Helfie founder and CEO George Tomeski has been featured in The Telegraph (UK), tackling some of the most uncomfortable truths about Britain’s health crisis and making the case for prevention and early detection as the pivotal path forward.
Sticking Plaster on a Haemorrhage
Britain’s welfare bill for working-age sickness and disability has hit £56bn a year, with forecasts pushing it to £70bn by 2029. The government’s response? Cut Universal Credit health payments for new claimants from £97 to £50 a week. It’s a sticking plaster on a haemorrhage, and it ignores the real question entirely.
Why, in an age of remarkable medical progress, are so many of us so unhealthy? And who actually benefits from that?
The Real Cost of Inaction
The numbers are staggering. Nearly 2.8 million people, 7% of Britain’s workforce, are out of work due to long-term sickness, costing the economy £132bn in lost output every year. Yet every political lever being pulled treats the symptom, not the cause.

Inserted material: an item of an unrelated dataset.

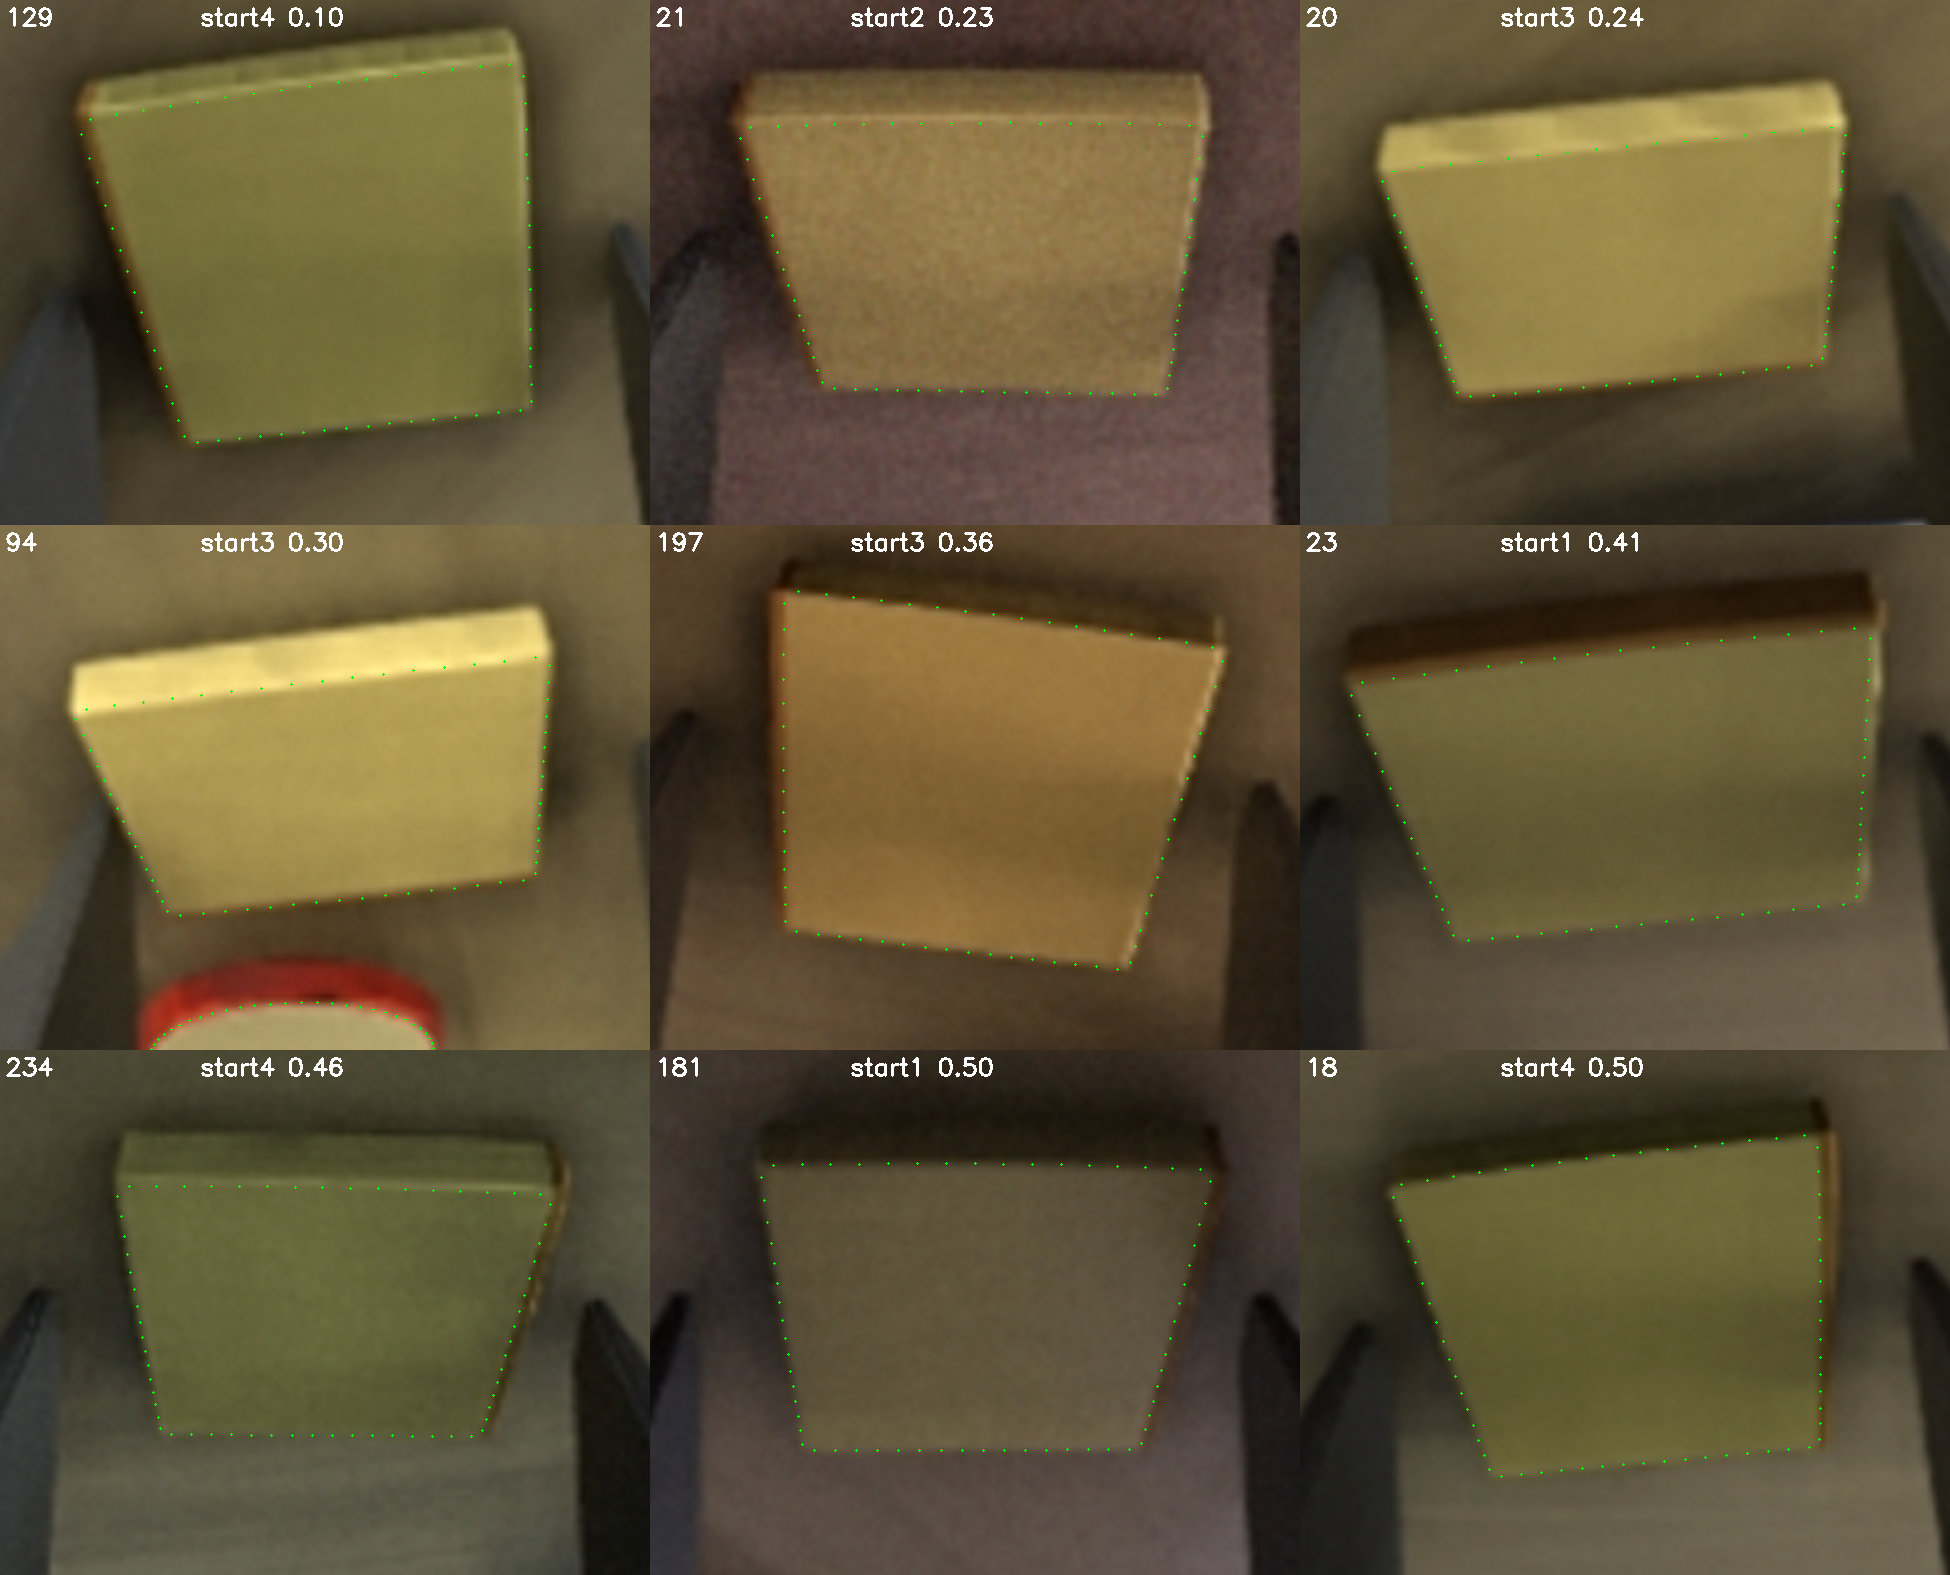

A System Working Exactly as Designed
Here’s the uncomfortable truth: the current system isn’t broken. It’s working exactly as designed, just not for patients or taxpayers.
Think about it. Someone diagnosed with Type 2 diabetes becomes a lifelong customer: of medications, appointments, and repeat prescriptions. The same pattern repeats across chronic disease. For the pharmaceutical industry, preventable illness is a revenue stream. A medicated, anxious workforce is decades of guaranteed demand. A filled hospital bed is income.
Prevention, by contrast, generates no bills. It produces wellbeing, something the system has never learned to price. The market rewards reaction, not resilience.
The Early Warning Signals We’re Ignoring
But here’s what should change the entire conversation: most of the conditions keeping people out of work, musculoskeletal disorders, cardiovascular disease, mental health disorders, respiratory illness, are detectable and manageable long before they become disabling. Our bodies give off early warning signals, and today’s technology can read them.
Smartphones can already monitor health signals that flag risk well before a GP visit or a fit note. Low-cost, AI-driven preventative health tools can identify problems early, prompt intervention sooner, and dramatically cut the downstream burden on individuals, employers, the NHS, and the Treasury.
This isn’t just good for patients. It’s transformative for employers battling absence, insurers carrying avoidable risk, and a Chancellor desperate for growth.
What’s missing is political will. One concrete step: make certified preventative health monitoring tax-free through employers. Businesses get a reason to invest, workers stay healthier longer, and economic inactivity falls.
The technology exists. The need is urgent. The £132bn annual cost of doing nothing is one Britain simply cannot keep deferring.